И, конечно, нас, детей России, навсегда развела с детьми ХХ съезда по разным сторонам баррикад кровь, пролитая Ельциным и его опричниками 4 октября 1993 года.

На это кровопролитие их воодушевило коллективное “письмо 42-х” шес­тидесятников, с которыми Ельцин не раз встречался в Бетховенском зале и где они яростно увещевали коммунистического расстригу: “Действуйте, Бо­рис Николаевич!” Об этой провокационной роли деятелей культуры циничнее и откровеннее всех высказалась вскоре после октябрьской трагедии стопро­центная “шестидесятница” Валерия Новодворская в восторженной статье, на­званной строчкой из “шестидесятника”-“ленинца” Окуджавы “На той единст­венной гражданской”, опубликованной в журнале “Огонёк”, где главным ре­дактором был “шестидесятник” В. Коротич:

“Я желала тем, кто собрался в “Белом доме”, одного — смерти. Я жа­лела и жалею только о том, что кто-то из “Белого дома” ушёл живым.

Мы вырвали у них страну. Ну, а пока мы получаем всё, о чём усло­вились то ли с Воландом, то ли с Мефистофелем, то ли с Ельциным” (“Огонёк”, № 2-3, 1994 г., стр. 26).

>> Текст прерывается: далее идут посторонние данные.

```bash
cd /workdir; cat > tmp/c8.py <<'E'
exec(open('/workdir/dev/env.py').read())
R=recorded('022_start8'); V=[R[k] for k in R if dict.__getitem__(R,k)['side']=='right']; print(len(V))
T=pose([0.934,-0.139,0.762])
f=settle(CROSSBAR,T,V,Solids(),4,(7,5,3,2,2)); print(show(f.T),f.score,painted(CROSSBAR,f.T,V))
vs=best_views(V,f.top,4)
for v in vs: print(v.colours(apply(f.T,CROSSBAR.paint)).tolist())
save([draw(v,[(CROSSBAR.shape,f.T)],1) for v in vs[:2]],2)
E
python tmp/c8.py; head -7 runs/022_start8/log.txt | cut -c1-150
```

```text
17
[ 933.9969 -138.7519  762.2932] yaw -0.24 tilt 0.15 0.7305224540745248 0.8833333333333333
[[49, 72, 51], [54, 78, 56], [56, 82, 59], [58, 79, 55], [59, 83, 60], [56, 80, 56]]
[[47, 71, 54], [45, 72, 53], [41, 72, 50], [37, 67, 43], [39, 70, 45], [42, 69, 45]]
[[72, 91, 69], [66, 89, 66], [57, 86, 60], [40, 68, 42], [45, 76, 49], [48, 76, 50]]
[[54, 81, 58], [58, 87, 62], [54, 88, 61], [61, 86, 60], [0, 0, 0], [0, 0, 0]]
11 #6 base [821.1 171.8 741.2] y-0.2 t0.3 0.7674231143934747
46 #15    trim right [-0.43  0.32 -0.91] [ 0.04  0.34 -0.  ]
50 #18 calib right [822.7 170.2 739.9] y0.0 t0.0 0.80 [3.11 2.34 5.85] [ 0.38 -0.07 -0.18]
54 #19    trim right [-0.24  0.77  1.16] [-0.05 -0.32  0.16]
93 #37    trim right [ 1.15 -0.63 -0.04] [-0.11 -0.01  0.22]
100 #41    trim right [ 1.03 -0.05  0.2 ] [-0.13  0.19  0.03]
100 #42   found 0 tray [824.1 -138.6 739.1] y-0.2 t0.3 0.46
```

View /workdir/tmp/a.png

А в своей книге “По ту сторону отчаяния” Новодворская добавила: “Я бла­годарна Ельцину... Пойдём против народа. Мы ему ничем не обязаны... Мы здесь не на цивилизованном Западе. Мы блуждаем в хищной мгле, и очень важно научиться стрелять первыми, убивать...”.

Её статья явилась естественным продолжением “расстрельного” письма 42-х, опубликованного в “Известиях” 5 октября 1993 года.

Для статистики и для суда потомков будет полезно знать, что из 42-х под­писантов “известинского письма” две трети — это классические “шестидесят­ники”, “дети XX съезда партии”: Алесь Адамович, Белла Ахмадулина, Григо­рий Бакланов, Зорий Балаян, Александр Борщаговский, Александр Гельман, Андрей Дементьев, Александр Иванов, Римма Казакова, Юрий Карякин, Яков Костюковский, Александр Кушнер, Татьяна Бек, Юрий Левитанский, Андрей Нуйкин, Булат Окуджава, Владимир Савельев, Юрий Черниченко, Андрей Чернов, Мариэтта Чудакова и др. И, конечно же, все они были единомышлен­никами и всё, что у Новодворской “было на языке”, у них “было на уме”. Не­даром такими же, как у Новодворской, чувствами была переполнена душа её кумира Булата Окуджавы: “Мы ловили каждый звук с наслаждением” (Но­водворская о взрывах танковых кумулятивных снарядов в “Белом доме”); “Для меня это был финал детектива. Я наслаждался этим <...> никакой жалости у меня к ним не было” (слова Окуджавы из интервью газете “Под­московные известия”, 11 декабря 1993 года).